World reacts to 'historic landslide' victory of Jacinda Ardern and the Labour Party

October 18, 2020

The Labour leader, in a speech to party faithful at Auckland Town Hall, pledged to rebuild New Zealand stronger following the pandemic.

The “landslide victory” of Jacinda Ardern and the Labour Party in the 2020 election is making headlines around the world.

It was revealed last night that Ardern would remain as New Zealand’s Prime Minister for another three years, with her party taking 49 per cent of votes.

Today, the world’s media has reacted to the sweeping win.

In the United Kingdom, the result made the cut for the BBC’s home page where it was dubbed a “landslide victory”.

The Guardian mentioned the fact that Kiwis had given Labour “more votes than at any other election in past five decades”. The news agency also commended Ardern's partner Clarke Gayford for delivering food to media outside their home on election night. 
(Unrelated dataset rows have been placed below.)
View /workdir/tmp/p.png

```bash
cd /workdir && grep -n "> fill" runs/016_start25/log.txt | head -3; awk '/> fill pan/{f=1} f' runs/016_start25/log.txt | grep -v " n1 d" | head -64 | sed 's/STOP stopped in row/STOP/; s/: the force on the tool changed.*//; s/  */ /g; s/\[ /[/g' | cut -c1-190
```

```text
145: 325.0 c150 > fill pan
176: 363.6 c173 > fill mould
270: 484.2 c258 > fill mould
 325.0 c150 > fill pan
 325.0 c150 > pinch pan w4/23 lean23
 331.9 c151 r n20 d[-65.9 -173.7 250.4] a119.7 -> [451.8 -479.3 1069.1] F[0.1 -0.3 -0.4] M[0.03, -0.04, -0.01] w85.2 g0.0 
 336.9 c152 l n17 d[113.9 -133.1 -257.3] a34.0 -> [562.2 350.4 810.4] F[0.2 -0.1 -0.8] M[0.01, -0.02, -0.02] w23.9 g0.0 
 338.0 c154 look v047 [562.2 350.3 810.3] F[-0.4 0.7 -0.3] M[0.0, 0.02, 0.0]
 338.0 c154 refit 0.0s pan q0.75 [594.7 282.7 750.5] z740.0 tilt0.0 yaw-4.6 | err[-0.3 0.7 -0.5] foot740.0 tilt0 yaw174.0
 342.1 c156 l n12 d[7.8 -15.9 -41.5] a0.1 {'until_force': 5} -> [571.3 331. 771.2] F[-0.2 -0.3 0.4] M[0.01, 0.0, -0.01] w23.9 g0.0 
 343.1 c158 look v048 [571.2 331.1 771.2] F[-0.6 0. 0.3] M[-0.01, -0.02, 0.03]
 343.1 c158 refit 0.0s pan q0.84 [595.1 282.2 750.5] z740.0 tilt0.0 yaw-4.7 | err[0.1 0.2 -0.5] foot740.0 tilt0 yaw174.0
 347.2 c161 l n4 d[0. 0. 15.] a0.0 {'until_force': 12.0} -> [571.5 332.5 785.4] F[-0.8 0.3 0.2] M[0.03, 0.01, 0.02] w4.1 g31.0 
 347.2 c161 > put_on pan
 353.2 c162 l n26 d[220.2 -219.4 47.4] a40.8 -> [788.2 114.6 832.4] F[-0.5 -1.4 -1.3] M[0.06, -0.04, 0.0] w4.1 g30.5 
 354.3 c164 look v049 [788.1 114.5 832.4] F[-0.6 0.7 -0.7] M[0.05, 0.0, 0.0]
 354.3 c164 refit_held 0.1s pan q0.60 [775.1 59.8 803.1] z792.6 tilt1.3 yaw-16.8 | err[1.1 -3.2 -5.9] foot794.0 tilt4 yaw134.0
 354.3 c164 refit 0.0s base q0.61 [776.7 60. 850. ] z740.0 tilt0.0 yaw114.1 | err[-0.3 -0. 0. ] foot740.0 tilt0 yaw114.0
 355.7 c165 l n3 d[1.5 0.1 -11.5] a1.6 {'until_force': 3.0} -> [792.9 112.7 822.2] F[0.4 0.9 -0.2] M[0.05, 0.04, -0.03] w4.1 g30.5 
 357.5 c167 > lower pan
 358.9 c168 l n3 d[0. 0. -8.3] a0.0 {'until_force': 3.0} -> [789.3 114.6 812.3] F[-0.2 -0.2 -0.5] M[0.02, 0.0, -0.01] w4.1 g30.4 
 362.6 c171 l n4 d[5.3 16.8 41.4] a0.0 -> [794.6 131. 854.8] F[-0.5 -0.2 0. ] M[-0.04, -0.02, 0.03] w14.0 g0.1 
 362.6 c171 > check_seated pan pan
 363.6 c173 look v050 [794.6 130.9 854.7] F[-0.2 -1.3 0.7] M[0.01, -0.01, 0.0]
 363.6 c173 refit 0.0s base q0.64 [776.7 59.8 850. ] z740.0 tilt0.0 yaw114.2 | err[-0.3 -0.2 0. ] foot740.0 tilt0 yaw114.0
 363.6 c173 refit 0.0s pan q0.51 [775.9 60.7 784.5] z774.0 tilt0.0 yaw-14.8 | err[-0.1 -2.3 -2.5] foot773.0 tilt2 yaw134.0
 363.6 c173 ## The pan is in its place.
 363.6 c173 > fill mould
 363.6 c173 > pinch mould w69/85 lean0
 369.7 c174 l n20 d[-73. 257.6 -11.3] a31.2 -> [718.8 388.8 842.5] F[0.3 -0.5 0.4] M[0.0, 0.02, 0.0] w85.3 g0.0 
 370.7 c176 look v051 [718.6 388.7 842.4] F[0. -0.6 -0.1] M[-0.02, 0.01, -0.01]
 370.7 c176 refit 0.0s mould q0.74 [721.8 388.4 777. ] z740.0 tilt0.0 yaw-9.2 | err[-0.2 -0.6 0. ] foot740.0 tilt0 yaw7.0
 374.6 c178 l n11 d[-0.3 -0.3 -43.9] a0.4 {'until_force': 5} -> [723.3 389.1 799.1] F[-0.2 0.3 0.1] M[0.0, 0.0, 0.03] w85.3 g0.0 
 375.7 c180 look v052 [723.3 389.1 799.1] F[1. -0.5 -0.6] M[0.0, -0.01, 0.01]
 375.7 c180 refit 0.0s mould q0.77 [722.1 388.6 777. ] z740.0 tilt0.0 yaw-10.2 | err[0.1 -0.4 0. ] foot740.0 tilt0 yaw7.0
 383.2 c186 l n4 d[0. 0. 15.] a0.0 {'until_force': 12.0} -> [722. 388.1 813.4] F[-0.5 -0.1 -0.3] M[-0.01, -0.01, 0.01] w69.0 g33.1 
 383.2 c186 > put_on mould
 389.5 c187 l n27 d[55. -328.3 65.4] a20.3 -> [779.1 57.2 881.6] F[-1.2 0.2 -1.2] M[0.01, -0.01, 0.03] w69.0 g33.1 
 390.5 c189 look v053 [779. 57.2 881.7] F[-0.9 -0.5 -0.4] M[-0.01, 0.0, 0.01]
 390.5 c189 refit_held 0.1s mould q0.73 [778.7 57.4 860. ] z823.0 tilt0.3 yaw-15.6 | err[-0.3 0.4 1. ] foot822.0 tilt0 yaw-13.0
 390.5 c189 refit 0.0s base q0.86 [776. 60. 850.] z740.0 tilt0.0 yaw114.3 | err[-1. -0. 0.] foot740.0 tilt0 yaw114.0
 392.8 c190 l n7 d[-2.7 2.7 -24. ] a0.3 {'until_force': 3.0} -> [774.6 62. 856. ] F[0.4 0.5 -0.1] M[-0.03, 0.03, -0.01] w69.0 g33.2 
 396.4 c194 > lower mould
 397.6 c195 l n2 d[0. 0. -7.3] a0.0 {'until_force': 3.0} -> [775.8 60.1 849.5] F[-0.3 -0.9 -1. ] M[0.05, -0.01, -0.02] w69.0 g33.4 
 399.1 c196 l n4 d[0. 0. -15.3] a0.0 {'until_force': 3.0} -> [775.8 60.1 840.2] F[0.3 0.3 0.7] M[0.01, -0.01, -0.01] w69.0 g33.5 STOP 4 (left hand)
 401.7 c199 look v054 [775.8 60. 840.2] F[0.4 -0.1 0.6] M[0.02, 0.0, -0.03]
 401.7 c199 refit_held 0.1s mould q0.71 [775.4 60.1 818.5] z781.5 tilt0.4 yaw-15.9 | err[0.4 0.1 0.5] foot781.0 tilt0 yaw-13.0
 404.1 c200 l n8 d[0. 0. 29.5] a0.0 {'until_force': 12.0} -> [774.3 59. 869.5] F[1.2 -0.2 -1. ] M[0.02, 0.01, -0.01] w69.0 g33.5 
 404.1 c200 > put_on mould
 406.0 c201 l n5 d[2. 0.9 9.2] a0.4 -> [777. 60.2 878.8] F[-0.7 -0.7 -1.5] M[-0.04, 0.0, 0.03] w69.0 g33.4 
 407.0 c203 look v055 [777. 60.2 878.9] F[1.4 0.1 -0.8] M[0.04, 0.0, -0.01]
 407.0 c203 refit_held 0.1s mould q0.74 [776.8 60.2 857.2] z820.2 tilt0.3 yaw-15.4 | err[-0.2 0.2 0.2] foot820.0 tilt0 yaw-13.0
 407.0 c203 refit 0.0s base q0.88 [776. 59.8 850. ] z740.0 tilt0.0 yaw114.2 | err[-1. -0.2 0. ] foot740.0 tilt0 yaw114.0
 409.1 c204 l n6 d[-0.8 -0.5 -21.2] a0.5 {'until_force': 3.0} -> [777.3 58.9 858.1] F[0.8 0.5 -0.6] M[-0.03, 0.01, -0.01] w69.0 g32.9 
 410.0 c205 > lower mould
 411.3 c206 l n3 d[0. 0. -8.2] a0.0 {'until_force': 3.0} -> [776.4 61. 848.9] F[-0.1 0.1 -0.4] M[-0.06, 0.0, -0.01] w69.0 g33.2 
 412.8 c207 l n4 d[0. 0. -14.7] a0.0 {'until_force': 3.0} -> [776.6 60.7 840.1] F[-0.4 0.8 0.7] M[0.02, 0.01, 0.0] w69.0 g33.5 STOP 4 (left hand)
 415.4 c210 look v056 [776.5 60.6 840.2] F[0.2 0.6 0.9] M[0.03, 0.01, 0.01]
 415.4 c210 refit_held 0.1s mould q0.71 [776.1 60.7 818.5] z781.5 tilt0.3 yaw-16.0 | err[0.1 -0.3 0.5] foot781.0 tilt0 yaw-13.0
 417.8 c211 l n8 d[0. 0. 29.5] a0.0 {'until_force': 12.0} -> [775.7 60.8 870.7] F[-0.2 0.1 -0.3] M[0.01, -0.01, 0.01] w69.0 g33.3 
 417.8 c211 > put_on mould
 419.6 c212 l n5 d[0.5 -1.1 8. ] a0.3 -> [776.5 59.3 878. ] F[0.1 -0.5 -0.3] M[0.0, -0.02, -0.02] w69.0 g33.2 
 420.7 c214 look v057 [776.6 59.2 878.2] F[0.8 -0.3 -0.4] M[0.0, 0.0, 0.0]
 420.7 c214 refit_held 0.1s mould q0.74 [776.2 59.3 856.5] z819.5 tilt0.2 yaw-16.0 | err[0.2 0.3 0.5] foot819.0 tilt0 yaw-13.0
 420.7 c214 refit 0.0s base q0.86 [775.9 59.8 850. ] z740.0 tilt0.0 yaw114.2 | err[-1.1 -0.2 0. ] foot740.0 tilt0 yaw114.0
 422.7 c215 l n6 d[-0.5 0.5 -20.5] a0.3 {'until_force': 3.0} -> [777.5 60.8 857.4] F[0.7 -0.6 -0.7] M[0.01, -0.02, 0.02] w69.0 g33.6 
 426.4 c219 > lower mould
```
Sky News said Ardern’s popularity had “soared earlier this year” for leading a “successful effort to combat the coronavirus crisis”.

United States news agency Slate said Ardern had “easily won a second term”, while the New York Times said, “The global left had fallen hard for Prime Minister Jacinda Ardern of New Zealand”.

Huffington Post commended the leader for storming to re-election, ushering in “New Zealand’s first purely left-leaning government in decades”, and turning speaking from the heart and smiling through adversity into a “winning formula for a blowout re-election”.

Across the ditch in Australia, Nine News dubbed the win "historic", as the "Labour Party scored it's greatest result in 50 years".

Analysis from another Aussie news site, news.com.au, said Ardern had been expected to do well "but not this well".

"Jacinda Ardern’s Labour Party has won the New Zealand election – and then some," the story's first line read.